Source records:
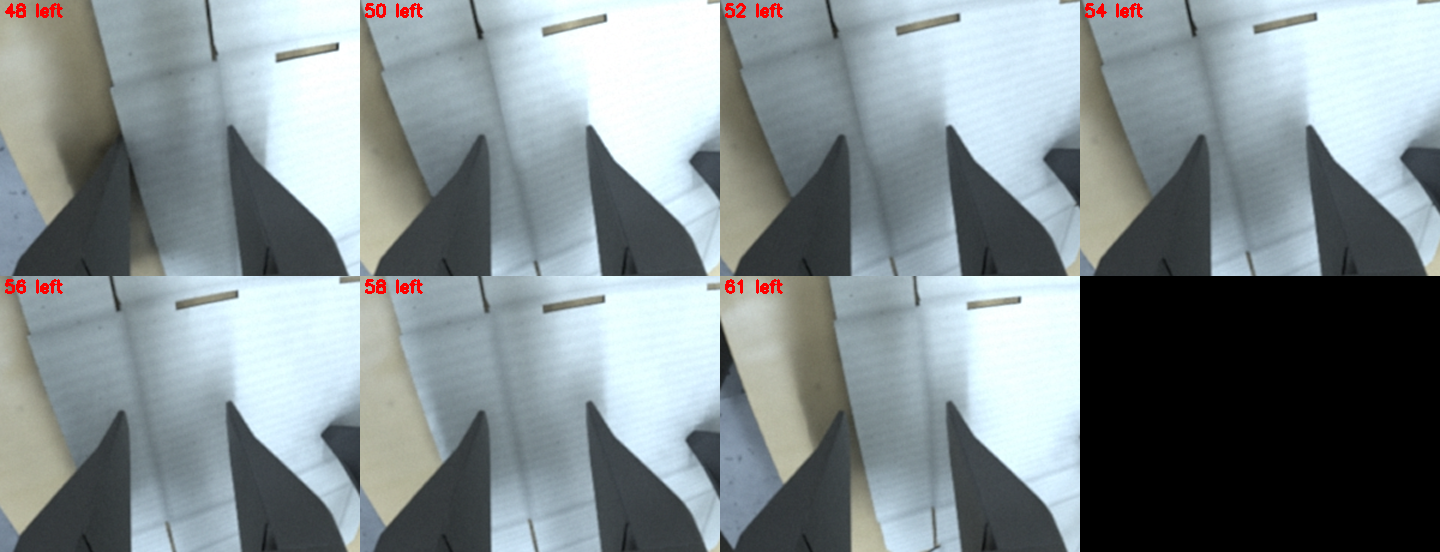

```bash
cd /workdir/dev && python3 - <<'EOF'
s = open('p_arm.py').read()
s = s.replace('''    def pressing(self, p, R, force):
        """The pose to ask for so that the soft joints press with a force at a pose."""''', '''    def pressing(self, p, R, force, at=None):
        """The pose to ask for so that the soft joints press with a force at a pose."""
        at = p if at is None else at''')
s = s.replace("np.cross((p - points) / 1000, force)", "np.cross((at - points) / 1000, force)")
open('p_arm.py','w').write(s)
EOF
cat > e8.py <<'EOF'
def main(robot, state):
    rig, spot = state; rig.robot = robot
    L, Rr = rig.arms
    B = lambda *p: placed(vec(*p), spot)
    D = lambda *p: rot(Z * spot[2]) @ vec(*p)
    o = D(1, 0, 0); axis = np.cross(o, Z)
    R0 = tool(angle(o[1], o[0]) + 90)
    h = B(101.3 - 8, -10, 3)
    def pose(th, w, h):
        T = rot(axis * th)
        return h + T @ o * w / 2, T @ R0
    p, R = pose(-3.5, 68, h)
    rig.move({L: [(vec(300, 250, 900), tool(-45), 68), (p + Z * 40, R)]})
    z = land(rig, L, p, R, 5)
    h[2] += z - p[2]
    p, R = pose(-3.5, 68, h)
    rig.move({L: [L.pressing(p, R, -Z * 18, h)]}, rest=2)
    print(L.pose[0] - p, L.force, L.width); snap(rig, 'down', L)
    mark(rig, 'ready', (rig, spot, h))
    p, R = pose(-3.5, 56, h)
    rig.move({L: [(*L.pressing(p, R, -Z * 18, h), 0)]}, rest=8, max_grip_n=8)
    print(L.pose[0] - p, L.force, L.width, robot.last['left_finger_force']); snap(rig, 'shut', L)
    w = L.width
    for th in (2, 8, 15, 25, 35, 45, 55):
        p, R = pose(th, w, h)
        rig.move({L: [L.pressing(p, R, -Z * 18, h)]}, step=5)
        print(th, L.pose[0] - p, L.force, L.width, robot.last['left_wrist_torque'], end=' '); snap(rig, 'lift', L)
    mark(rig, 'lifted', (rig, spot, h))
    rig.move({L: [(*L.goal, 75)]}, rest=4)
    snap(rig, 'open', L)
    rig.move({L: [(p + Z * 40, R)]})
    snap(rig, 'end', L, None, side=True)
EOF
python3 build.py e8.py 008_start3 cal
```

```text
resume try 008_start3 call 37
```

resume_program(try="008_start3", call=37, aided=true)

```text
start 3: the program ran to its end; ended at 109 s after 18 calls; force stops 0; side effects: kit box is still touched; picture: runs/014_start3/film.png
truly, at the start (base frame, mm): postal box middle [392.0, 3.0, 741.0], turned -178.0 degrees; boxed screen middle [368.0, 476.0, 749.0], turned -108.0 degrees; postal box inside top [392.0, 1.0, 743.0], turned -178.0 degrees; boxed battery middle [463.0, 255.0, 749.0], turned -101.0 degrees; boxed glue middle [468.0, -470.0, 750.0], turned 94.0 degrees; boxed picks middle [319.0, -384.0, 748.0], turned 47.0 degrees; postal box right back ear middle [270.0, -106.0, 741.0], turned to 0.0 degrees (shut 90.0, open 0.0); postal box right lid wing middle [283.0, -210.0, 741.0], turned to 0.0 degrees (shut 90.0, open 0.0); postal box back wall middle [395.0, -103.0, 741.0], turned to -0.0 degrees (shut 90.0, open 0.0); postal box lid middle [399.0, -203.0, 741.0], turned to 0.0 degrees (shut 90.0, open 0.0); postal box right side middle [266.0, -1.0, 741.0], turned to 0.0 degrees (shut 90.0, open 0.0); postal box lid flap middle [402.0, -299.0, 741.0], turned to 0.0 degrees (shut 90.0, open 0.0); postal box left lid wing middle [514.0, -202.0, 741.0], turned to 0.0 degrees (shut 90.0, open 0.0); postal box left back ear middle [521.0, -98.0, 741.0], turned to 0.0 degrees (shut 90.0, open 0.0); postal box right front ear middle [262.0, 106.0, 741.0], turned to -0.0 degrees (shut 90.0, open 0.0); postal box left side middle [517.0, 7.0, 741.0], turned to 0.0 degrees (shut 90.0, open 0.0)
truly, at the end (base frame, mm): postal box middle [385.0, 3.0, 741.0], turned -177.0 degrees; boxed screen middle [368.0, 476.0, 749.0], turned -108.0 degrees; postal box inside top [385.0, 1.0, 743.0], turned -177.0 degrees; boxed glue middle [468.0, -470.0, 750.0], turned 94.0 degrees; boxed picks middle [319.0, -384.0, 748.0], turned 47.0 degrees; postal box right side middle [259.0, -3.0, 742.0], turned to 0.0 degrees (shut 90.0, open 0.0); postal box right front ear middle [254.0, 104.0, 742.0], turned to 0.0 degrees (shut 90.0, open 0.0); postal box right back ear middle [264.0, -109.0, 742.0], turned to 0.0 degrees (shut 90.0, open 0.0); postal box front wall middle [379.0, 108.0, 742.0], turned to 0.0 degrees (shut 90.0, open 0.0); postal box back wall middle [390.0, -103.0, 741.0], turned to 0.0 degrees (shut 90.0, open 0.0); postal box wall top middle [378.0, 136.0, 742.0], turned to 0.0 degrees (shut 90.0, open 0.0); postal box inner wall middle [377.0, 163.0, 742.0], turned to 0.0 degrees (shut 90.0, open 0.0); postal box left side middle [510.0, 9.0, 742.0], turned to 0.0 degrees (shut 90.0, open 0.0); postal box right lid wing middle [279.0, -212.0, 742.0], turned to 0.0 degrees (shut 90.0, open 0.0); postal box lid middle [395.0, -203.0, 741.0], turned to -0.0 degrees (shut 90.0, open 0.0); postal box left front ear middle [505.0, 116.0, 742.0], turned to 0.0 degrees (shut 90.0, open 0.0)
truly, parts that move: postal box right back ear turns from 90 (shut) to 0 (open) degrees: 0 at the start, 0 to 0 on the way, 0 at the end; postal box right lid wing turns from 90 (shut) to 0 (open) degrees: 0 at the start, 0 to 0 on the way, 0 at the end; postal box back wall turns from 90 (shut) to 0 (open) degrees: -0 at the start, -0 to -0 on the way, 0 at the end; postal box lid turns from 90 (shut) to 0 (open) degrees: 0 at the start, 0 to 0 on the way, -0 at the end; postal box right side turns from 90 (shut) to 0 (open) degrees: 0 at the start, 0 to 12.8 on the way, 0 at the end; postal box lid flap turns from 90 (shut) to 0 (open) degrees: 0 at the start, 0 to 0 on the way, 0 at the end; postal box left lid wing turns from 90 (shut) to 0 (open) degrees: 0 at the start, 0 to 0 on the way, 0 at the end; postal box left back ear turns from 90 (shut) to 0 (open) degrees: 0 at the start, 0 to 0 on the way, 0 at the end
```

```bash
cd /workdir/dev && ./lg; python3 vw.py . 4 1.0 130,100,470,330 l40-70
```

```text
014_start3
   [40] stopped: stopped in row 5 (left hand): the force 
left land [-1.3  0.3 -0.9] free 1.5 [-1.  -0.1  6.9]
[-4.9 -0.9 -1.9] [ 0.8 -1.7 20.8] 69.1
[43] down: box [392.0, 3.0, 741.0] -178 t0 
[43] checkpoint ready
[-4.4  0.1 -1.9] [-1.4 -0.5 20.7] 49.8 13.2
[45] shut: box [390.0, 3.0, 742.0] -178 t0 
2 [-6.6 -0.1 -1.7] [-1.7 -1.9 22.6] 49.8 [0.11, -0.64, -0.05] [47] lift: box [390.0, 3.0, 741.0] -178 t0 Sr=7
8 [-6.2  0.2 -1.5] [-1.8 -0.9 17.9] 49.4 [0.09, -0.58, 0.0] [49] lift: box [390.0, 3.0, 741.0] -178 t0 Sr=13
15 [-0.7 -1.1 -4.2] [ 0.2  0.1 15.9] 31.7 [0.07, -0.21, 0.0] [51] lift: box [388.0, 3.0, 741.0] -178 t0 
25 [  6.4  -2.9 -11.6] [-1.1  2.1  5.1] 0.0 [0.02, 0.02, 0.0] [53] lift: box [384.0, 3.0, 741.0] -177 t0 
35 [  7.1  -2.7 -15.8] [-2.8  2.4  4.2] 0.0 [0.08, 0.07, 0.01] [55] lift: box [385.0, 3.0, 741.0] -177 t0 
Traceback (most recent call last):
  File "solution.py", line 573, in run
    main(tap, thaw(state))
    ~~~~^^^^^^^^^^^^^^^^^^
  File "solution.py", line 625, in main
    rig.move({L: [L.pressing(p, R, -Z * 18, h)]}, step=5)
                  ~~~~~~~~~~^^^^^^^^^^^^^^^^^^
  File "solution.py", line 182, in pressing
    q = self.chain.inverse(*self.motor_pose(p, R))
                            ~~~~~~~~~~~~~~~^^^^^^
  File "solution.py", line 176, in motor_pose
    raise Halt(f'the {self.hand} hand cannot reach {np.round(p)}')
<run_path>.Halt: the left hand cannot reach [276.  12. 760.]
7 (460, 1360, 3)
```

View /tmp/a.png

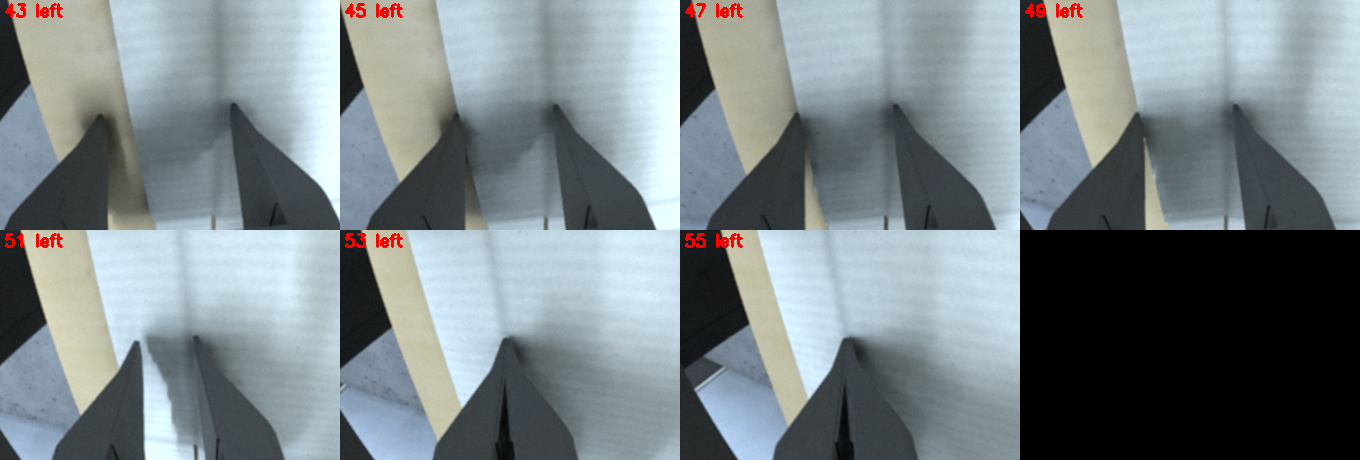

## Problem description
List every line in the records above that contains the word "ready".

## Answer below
    mark(rig, 'ready', (rig, spot, h))
[43] checkpoint ready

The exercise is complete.